Revisiting the Exact Relation between Potential of Mean Force and Free-Energy Profile

Constraints are convenient in the calculation of free energy profiles via molecular dynamics simulations, but they subtly alter the phase space distribution. In a recent letter of a related title in this journal, Wong and York [J. Chem. Theory Comput. 2012, 8, 3998-4003] suggest replacing Fixmans mass-metric correction with its inverse and adding a Jacobian contribution to the potential of mean constraint force. This letter refutes both suggestions, discusses the underlying interpretation problems, and provides supporting numerical simulations.

Can Confinement-Induced Variations in the Viscous Dissipation be Measured?

Liquids confined to molecular scales become anisotropic and often show pronounced self-organization such as layering. Although this effect is well accepted, it is still debated if confinement induces measurable changes of viscous friction. We use molecular dynamics to address this issue by simulating a Lennard-Jones liquid confined between a solid cylinder and an atomically smooth surface. The simulations reproduce the well-established variations of normal force, density, and diffusivity with the distance between wall and cylinder. We find high diffusivity and low density when the numbers of layers is in between integers. This observation seems to contradict most experimental results on the effective damping between atomic force microscope tips and substrates when interpreting them within continuum hydrodynamics used to connect liquid viscosity and diffusivity. This contradiction is resolved by directly extracting the damping that the tip experiences, which we achieve by using the fluctuation-dissipation theorem; as in experiment, we find local minima in the damping near integer numbers of molecular layers and maxima in between. These variations correlate with distinct structural changes in the microscopic order of the fluid. We reconfirm that constitutive equations valid at macroscopic scales cannot be used to interpret confined liquids and finally conclude that viscous friction displays measurable, non-monotonic behavior with the degree of confinement.
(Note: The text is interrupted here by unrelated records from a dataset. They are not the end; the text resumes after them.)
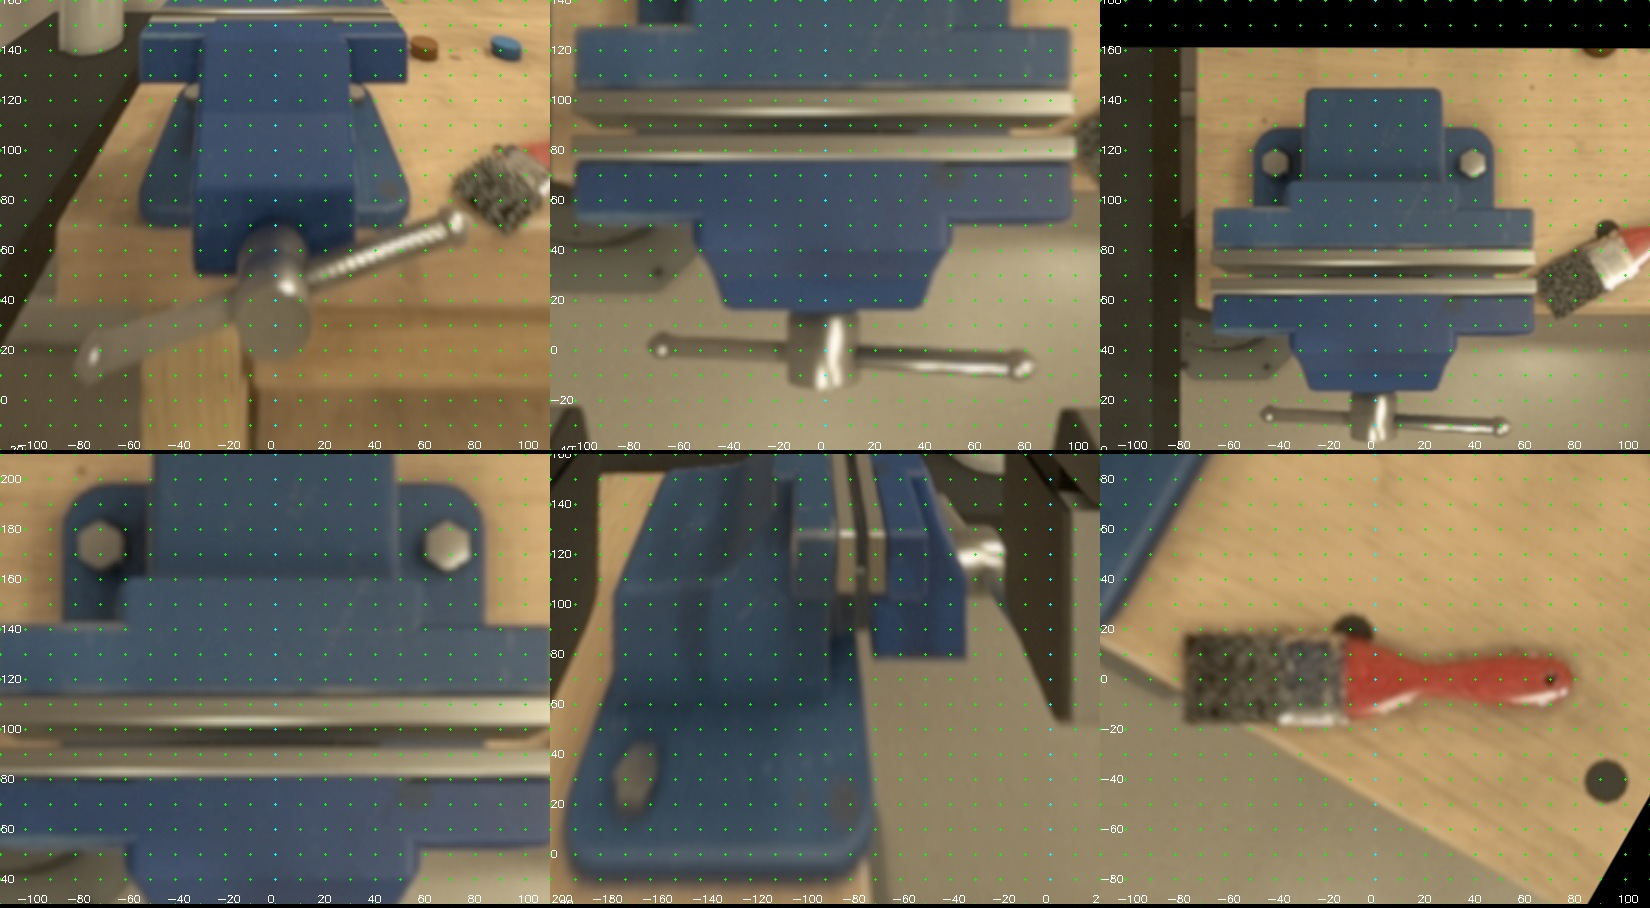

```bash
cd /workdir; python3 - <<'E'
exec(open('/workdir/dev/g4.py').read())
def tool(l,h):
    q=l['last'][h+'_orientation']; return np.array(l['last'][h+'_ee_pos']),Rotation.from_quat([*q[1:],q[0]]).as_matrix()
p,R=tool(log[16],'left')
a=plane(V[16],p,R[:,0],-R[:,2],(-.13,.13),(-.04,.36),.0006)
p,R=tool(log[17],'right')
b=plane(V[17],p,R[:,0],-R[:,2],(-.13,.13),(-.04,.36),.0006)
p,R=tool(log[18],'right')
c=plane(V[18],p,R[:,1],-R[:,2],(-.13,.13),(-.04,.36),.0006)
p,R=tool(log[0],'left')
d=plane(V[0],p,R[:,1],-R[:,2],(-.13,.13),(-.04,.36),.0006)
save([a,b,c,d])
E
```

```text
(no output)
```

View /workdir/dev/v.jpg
Clathrin Assembly Regulated by Adaptor Proteins in Coarse-Grained Models

The assembly of clathrin triskelia into polyhedral cages during endocytosis is regulated by adaptor proteins (APs). We explore how APs achieve this by developing coarse-grained models for clathrin and AP2, employing a Monte Carlo click interaction, to simulate their collective aggregation behavior. The phase diagrams indicate that a crucial role is played by the mechanical properties of the disordered linker segment of AP. We also present a statistical-mechanical theory for the assembly behavior of clathrin, yielding good agreement with our simulations and experimental data from the literature. Adaptor proteins are found to regulate the formation of clathrin coats under certain conditions, but can also suppress the formation of cages.

Coarse-Grained Simulations of Three-Armed Star Polymer Melts and Comparison with Linear Chains

Melts of three-armed star polymers have been simulated using a coarse-grained model parameterized by atomistic simulations of polyethylene. The bonds between the highly coarse-grained, and hence soft, polymer beads are explicitly prevented from crossing by the TWENTANGLEMENT algorithm. The three melts of symmetric stars, differing in the lengths of the arms, are compared against five melts of linear polymers with comparable dimensions to study the impact of branched architecture on self-diffusion and bulk rheological properties. Differently from the power-law relation between the viscosity and molecular mass of linear chains, the star polymers in our simulations follow an exponential mass-viscosity relation and show qualitative agreement with the storage and loss moduli for stars with far longer arms from experiments. The stress relaxation dynamics of the stars are also compared with theoretical analysis in terms of Rouse modes.